SpaceX has filed confidentially with the Securities and Exchange Commission, setting up a public listing expected as early as June that would value the company at $1.75 trillion and raise $75 billion, according to the Wall Street Journal.
Five banks are leading the deal: Bank of America, Citigroup, Goldman Sachs, JP Morgan Chase, and Morgan Stanley.
If those figures hold, the debut would surpass Saudi Aramco's $29 billion listing in 2019 as the largest IPO on record. For investors wondering whether to get involved and how, the picture is more complicated than the headline numbers suggest.
What retail investors should know about access
SpaceX is reportedly planning to allocate around 30% of IPO shares to retail investors, three times the Wall Street standard of roughly 10%. Morgan Stanley is expected to distribute shares to smaller individual investors through its E*Trade platform, while Bank of America will target family offices and high-net-worth buyers. Fidelity, Schwab, Robinhood, and Interactive Brokers are also expected to offer access during the subscription period.

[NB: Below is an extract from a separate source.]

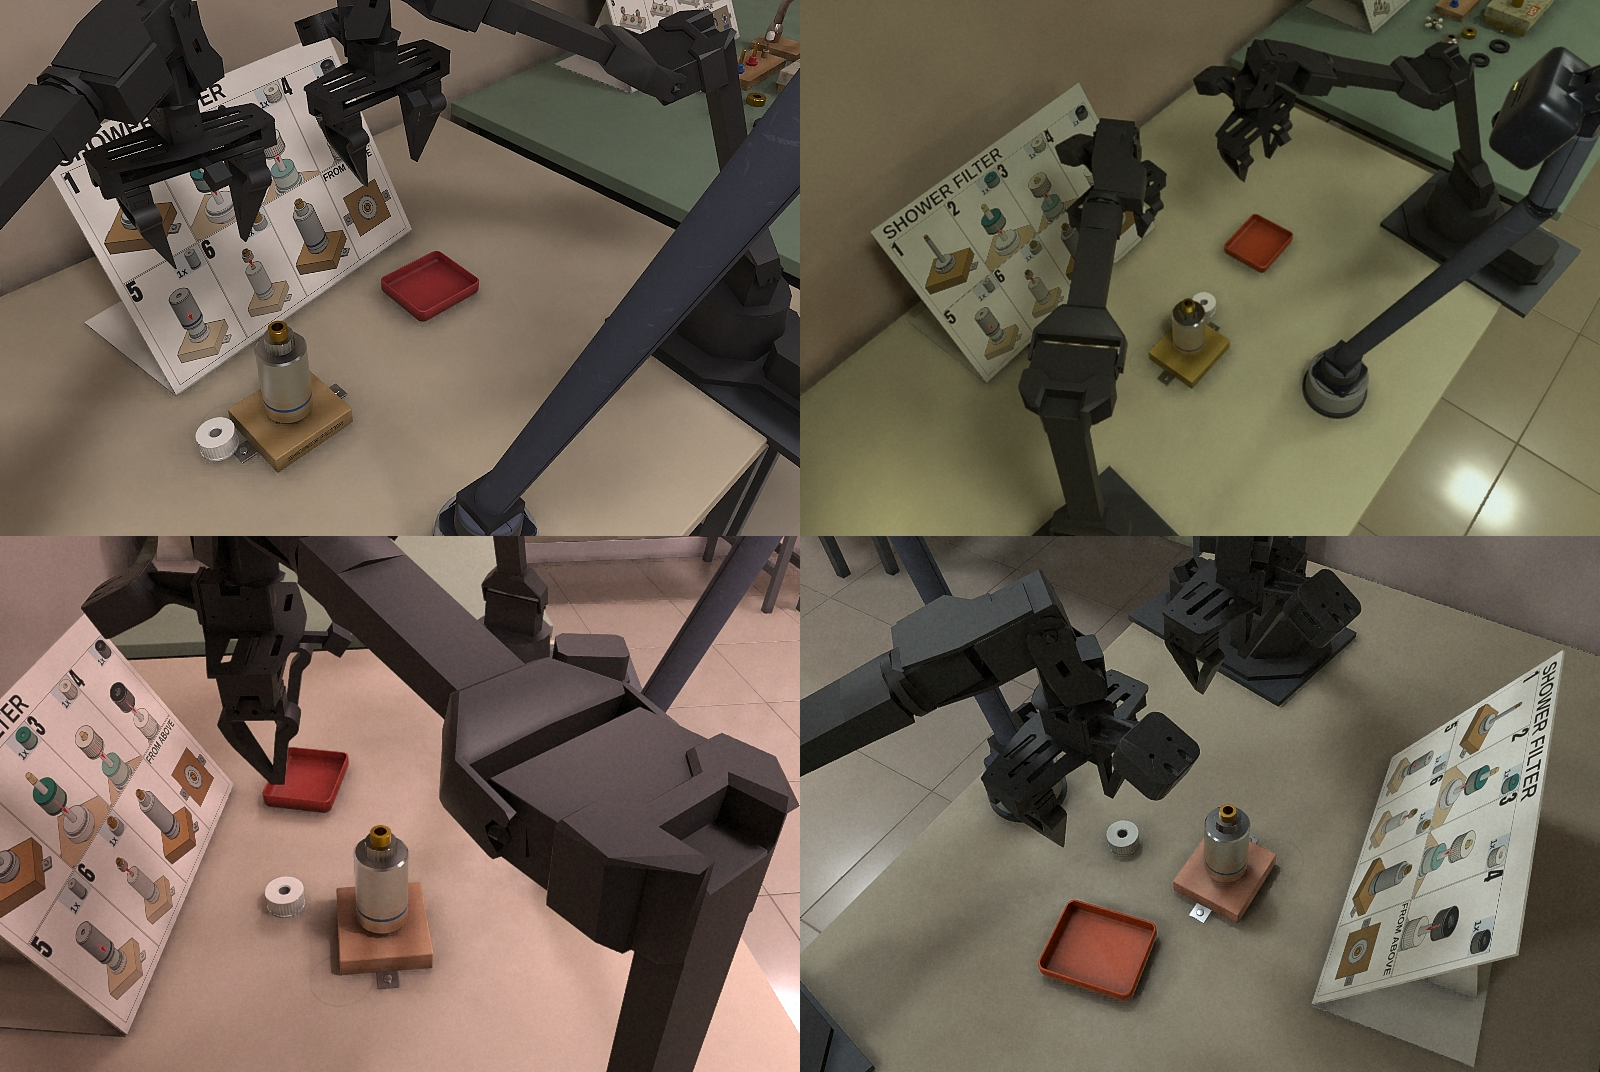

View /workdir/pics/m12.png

The catch is that demand is expected to run at 10 to 20 times the available supply. Individual allocations will almost certainly be partial, and getting in at the offering price is far from guaranteed. Around 25% of IPO stocks decline in value on debut, and for retail investors who miss the allocation entirely, the first earnings report after listing, likely covering the second quarter of 2026, will be the market's first chance to test management's growth projections against audited numbers.
The valuation question
SpaceX generated around $16 billion in revenue in 2025. At a $1.75 trillion valuation, that implies a price-to-sales ratio of close to 100. There is no meaningful public market comparable at that scale. Companies tend to maximise their valuations at IPO, and better buying opportunities may arise once the listing hype settles.
Investors should also note that the prospectus will contain redacted sections covering defence contracts, and that the dual-class share structure being discussed would preserve Musk's voting control regardless of what the public markets think.

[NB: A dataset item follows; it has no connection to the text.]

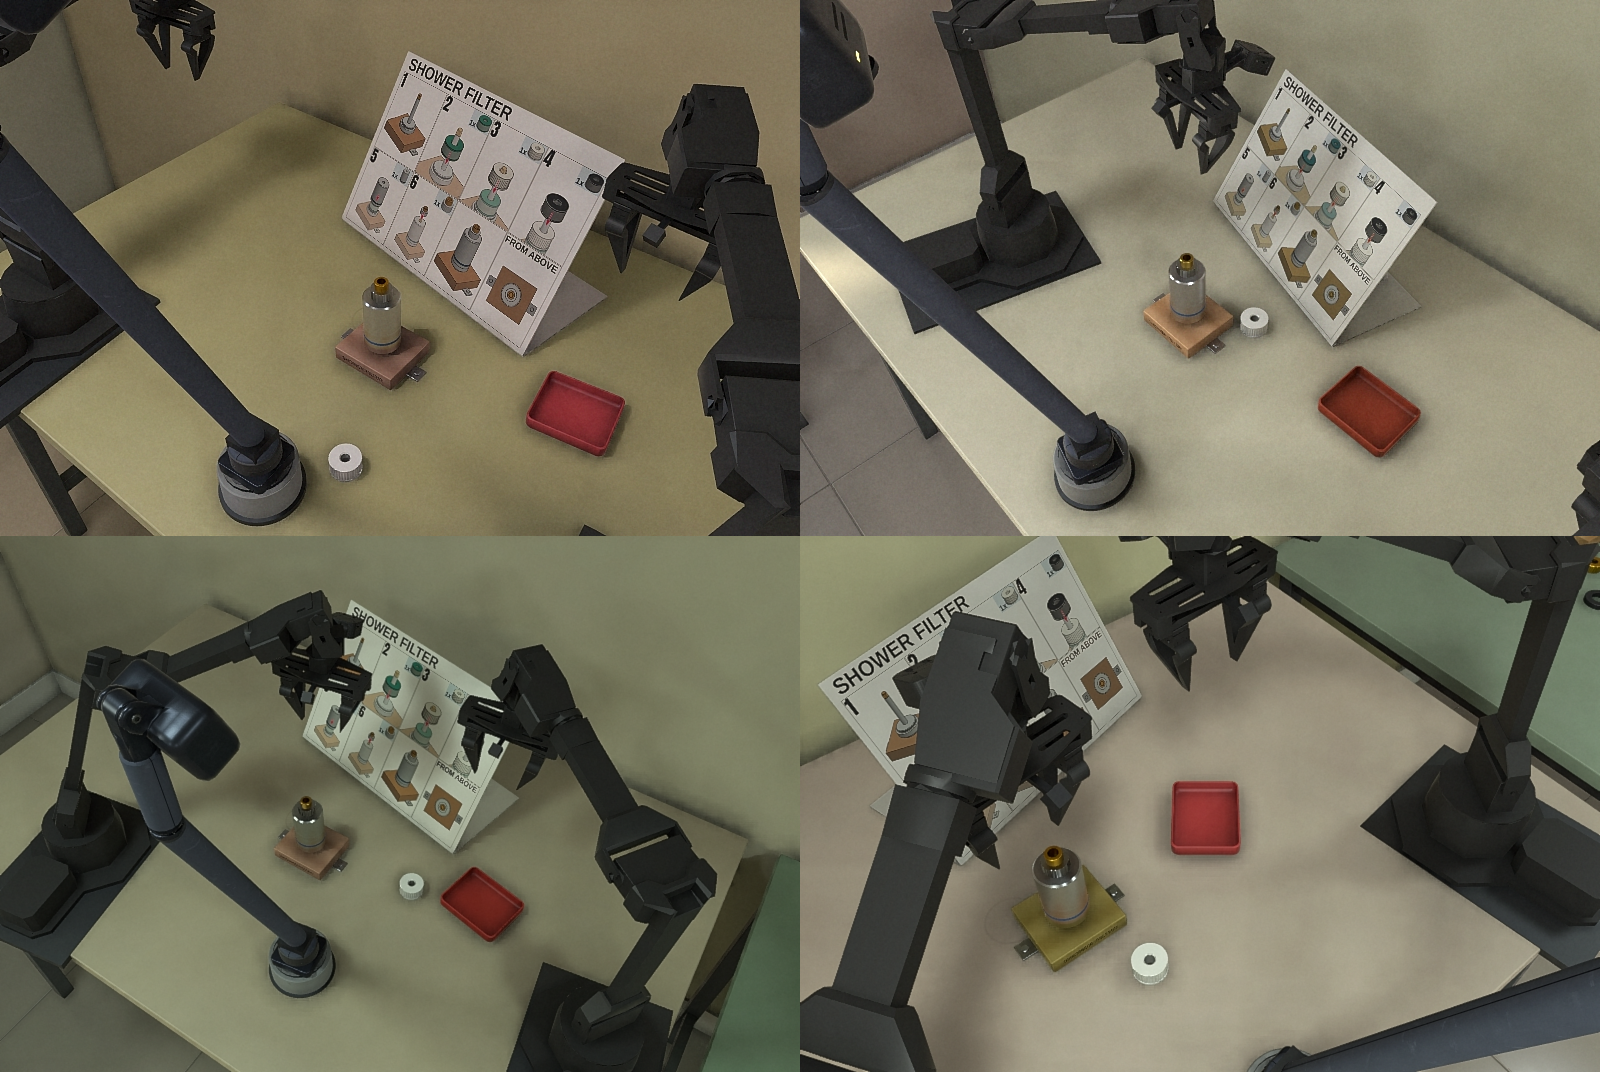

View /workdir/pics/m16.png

Proxy plays for those who cannot, or prefer not to, wait
For investors who want exposure without the IPO lottery, several routes already exist. Alphabet invested around $900 million in SpaceX in 2015 and holds a stake that could be worth more than $100 billion at the IPO valuation. EchoStar holds a SpaceX stake recently valued at around $11.1 billion following spectrum-for-equity deals, and its stock has already moved sharply on the filing news.
ETFs that hold positions in SpaceX include Cathie Wood's ARK Venture Fund and the XOVR ETF. The KraneShares Artificial Intelligence and Technology ETF also carries SpaceX exposure through its prior investment in xAI. Musk has indicated he wants SpaceX included in indices such as the Nasdaq-100 at the point of listing, which would give any investor holding a tracker fund automatic exposure from day one.
Accredited investors can access SpaceX shares before the IPO through secondary market platforms such as EquityZen and Forge, where existing shareholders list stock for sale, subject to availability and securities regulations.
What to watch before the listing
Three things are worth monitoring. First, the public S-1 filing, which must be released at least 15 days before the roadshow and will provide the first detailed look at SpaceX's finances. Second, the Starship V3 test flight targeting late April: a successful launch before the roadshow begins would strengthen the investment case considerably. Third, any shift in the retail allocation percentage, which remains subject to change as bank discussions continue.
The formal prospectus will set the terms of the story. Until then, the numbers are indicative and the hype is considerable.